Genotypering van het MCM6 gen kan gebruikt worden om de genetisch vormen van lactose-intolerantie aan te tonen.

Lactose is een suiker dat in dierlijke melk voorkomt. Voor de splitsing van lactose is het enzym lactase nodig, dat zich in de dunne darm bevindt. Bij een aanzienlijk deel van de niet-Europese wereldbevolking (o.a. bij de Aziatische en Afrikaanse bevolking) neemt de activiteit van lactase na de kinderleeftijd af, waardoor de ingenomen lactose niet verteerd kan worden. Dit  resulteert in gastro-intestinale klachten, zoals buikpijn, diarree en braken. Deze  vorm noemen we ook wel primaire lactose-intolerantie. In 80% van de Europese bevolking blijft de activiteit van dit enzym op de volwassen leeftijd wel bestaan (lactase persistentie).

Naast deze genetische aanleg kan de lactase activiteit ook afnemen als gevolg van beschadiging van de darmwand.

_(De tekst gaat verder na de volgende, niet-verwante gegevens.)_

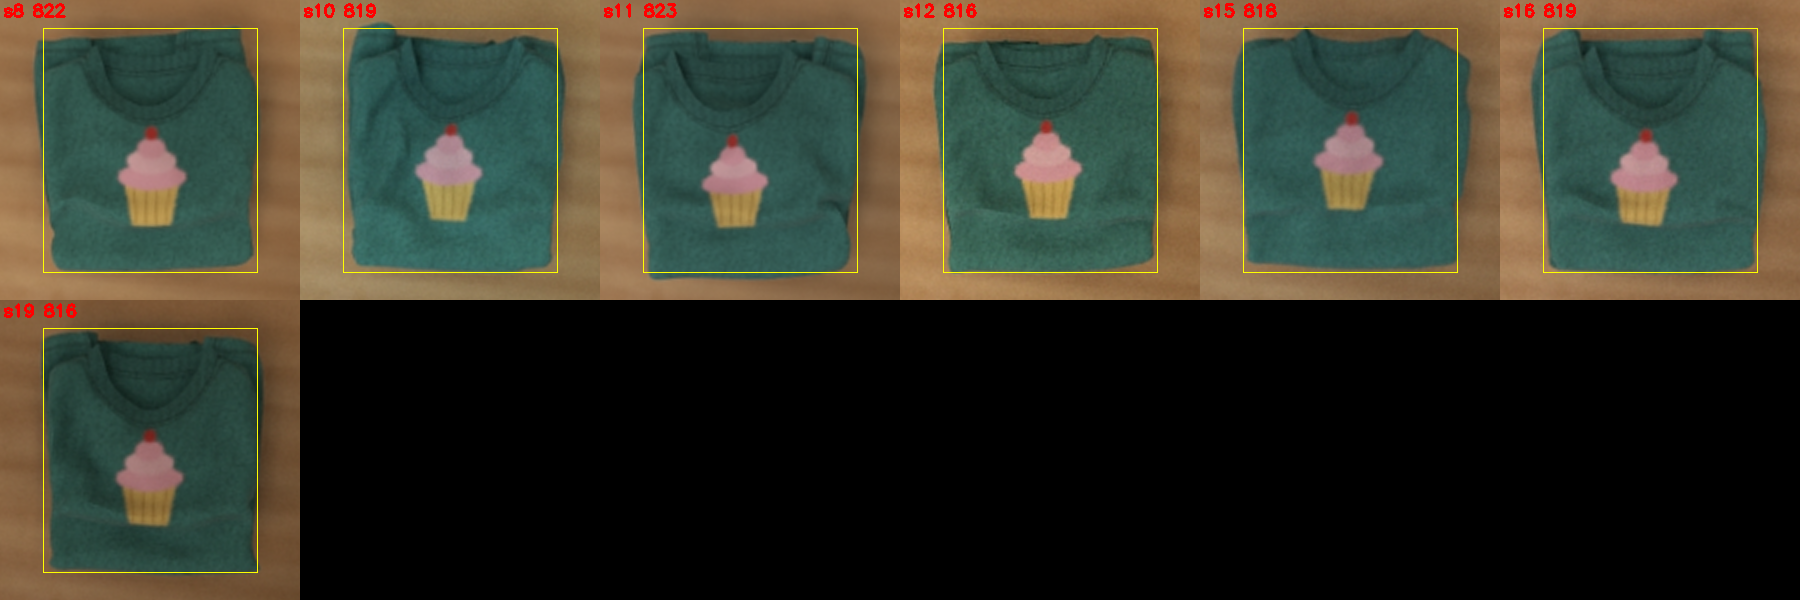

Dit noemen we secundaire lactose-intolerantie. Om de diagnose lactose-intolerantie vast te stellen wordt van oudsher gebruik gemaakt van twee functionele testen, namelijk de lactose tolerantietest (LTT) of de H2 ademtest.

Beide testen hebben voor- en nadelen. Met name de LTT is een  patiënt-onvriendelijke test met een lage specificiteit en een gebrek aan correlatie tussen de klachten en de LTT uitslag. De H2 ademtest is minder belastend voor de patiënt maar correleert ook niet goed met klinische klachten.

De mate van lactase expressie wordt beïnvloed door verschillende varianten binnen het MCM6 gen. Aanwezigheid van deze varianten zijn op DNA niveau vast te stellen. Hierbij vindt genotypering in het MCM6 gen plaats door middel van real-time PCR gebaseerd op de studie van Haberkorn et al 2011. De resultaten van de genotypering in combinatie met de klachten van de patiënt geven aan of er sprake is van een primaire (genetische) of secundaire oorzaak van lactose-intolerantie. Het wildtype of de normale variant -13910CC is geassocieerd met lactose-intolerantie, waarbij het lactase enzym niet langer actief is bij volwassen. Het aanwezig zijn van minimaal 1 allel met 13910T , dus genotype -13910CT of -13910TT, is geassocieerd met lactase persistentie. Deze mensen kunnen lactose op volwassen leeftijd verdragen. Minstens 80% van de Noord-Europeanen bezit deze variant -13910C>T en is lactose tolerant.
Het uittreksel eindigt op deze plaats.